1 review liked by MushNowa


In this game the whole universe’s stability depends on a giant semicolon and that has be the most genius thing ever put into any videogame... and that's the only thing I can say that its exceptional about it

Toodee and Topdee sold me on its concept since the first moment I saw it, the idea of controlling two completely different characters in two completely different perspectives in a puzzle/platforming setting that demands of you both thought and skill sounds incredible, and yet, as Toodee's perspective, it ends up falling flat.

That's not to say the game is nothing short of creative, 'cause holy hell if it oozes it: the first two worlds are a showcase of how this idea can lead into fantastic levels; it just keeps building on top of itself, expanding on what it already established, mixing old mechanics while introducing completely new ones, like the teleporting blocks in world 4, which lead to some amazing (albeit cumbersome) puzzles and challenges. But it's in these two worlds where the true meat of the game lies, the parts that will make you feel incredibly smart after you realize what you need to do, or even solving a problem in a way the game didn't account for.

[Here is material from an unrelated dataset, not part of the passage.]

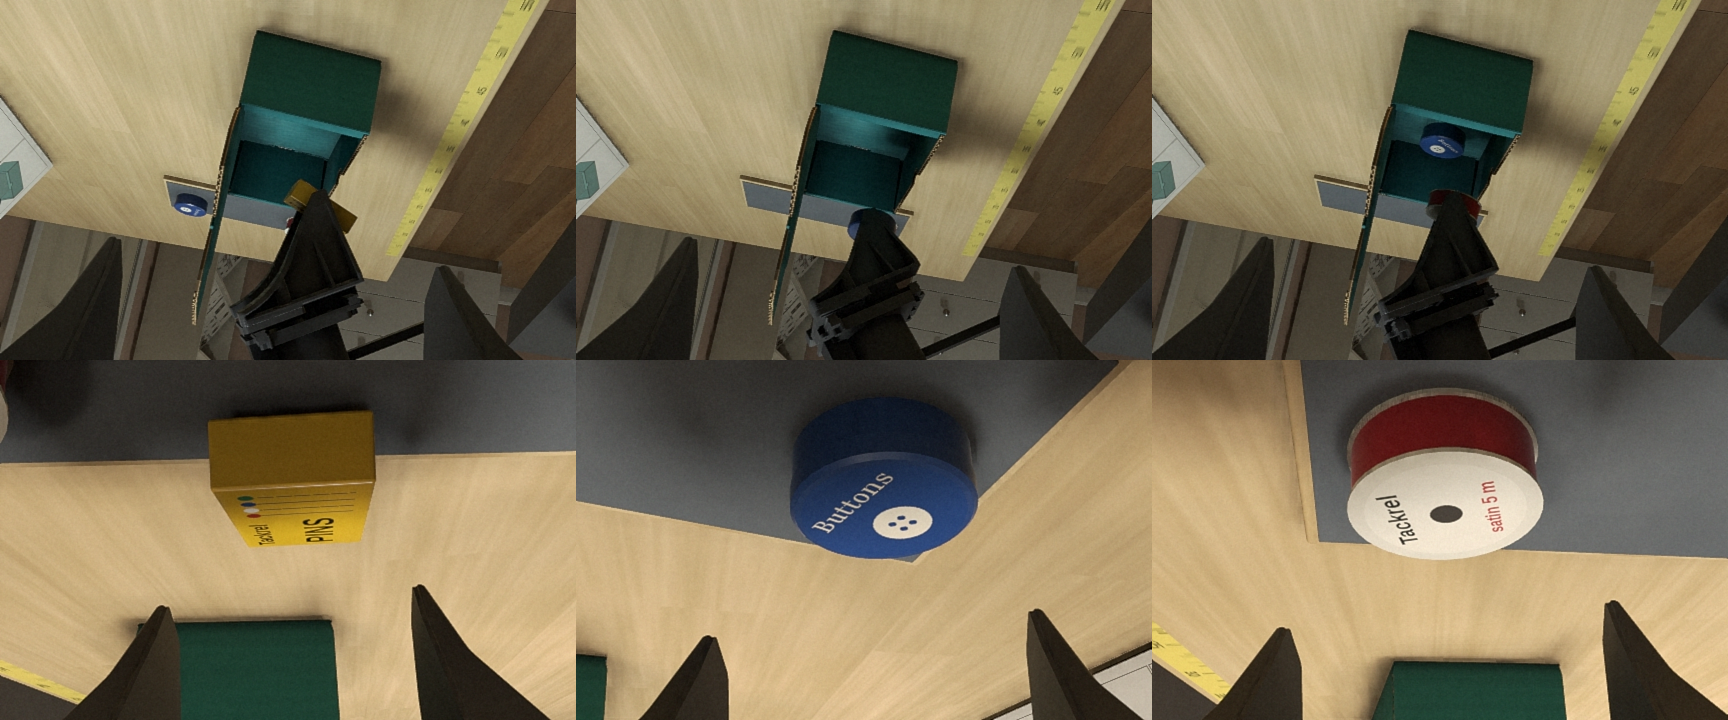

But then half-way through world 3, something terrible happened, something despicable and horrifying... I wasn't having fun.

Like... how is it possible? The past two worlds were a blast, how come from world 3 onwards the game just… didn’t feel right? After finishing, I thing the answer lies on the fact the game stops revolving around you trying different things and you finding an answer out of the multiple ones, to a trial and error festival that demands of you doing the puzzle the EXACT way the game wants you, and if you fuck up, you gotta repeat all over again. And you may be thinking: ‘’Demon you absolute nut shitter, that’s exactly what puzzle games are about’’, and while that’s true (tho we could argue that the best and most challenging puzzle games are the ones that let you solver their puzzles in multiple ways), Toodee and Topdee is also a platforming game, and that’s the thing that hampers it the most. Cryptic solutions, really wonky hitboxes at times, bosses that just feel like memory trials and not actual challenges that demand skill, and the one that ISN’T based around trial and error, it’s the most annoying lump of pixels I’ve ever come across in a LONG time. But perhaps worst of all, not only there’s the possibility of one of the two characters dying, and as such having to start THE WHOOOOOOOLE thing again, but it also doesn’t have any kind of rewind feature, and you know what that means: if you screw up at some point, and unless you are the most skilled player alive, YOU WILL, there’s no way to undo the error you just made, you have to start. All. Over. Again. And again. And again. And again. And again. And again. And again. And again. And again. And again. AND. AGAIN. It all just feels like frustration for the sake of frustration, all culminating on the last world and levels, in which you have to do them basically perfect if you want to complete them, as if you fuck it up even once, you die. The thing that basically sold me on the game, the mix of puzzling and platforming elements, ended up being the exact thing that caused it’s downfall, leaving the game stuck between dimensions, not knowing what it really wants to be, something that even affects the story!

While the two main characters are fine and charming, the game as a whole has dialogue that is constantly trying to make jokes, puns and soft fourth wall breaks, and even ignoring the fact that I didn’t find them particularly funny, it makes an ending that tries to be emotional completely meaningless. The game didn’t take itself seriously for most of the adventure, hell, there are barely any instances where the characters interact at all in the first place, if all of the story was like this, I wouldn’t even talk about it, but since the finale tries to go for this ‘’sappy’’ route, I’m not even surprised that I didn’t feel nothing, ‘cause, if the game can’t even make up its mind about what it really is, how can I even care?

And that’s what kills me, that I don’t care about Toodee and Topdee, because I wanted to love this game so badly. The concept, the first bunch of levels, the soundtrack, the animations, all amazing elements that cannot fix a frustrating, indecisive mess of a game that feels like it has a semicolon in the middle. I can’t call it bad, it does have some incredible moments, some (VERY) few levels even in the later half are good and the final section shows how this game really wanted to be something special, but even in that part it just was infuriating.

It's the worst kind of mediocre game: A game that has so many fun and genius elements ; yet it takes a path that makes it much worse that it could have been.

Tho I have to say, the game did teach me something, and that is that pigs in 3D are killing machines. Those pesky porks!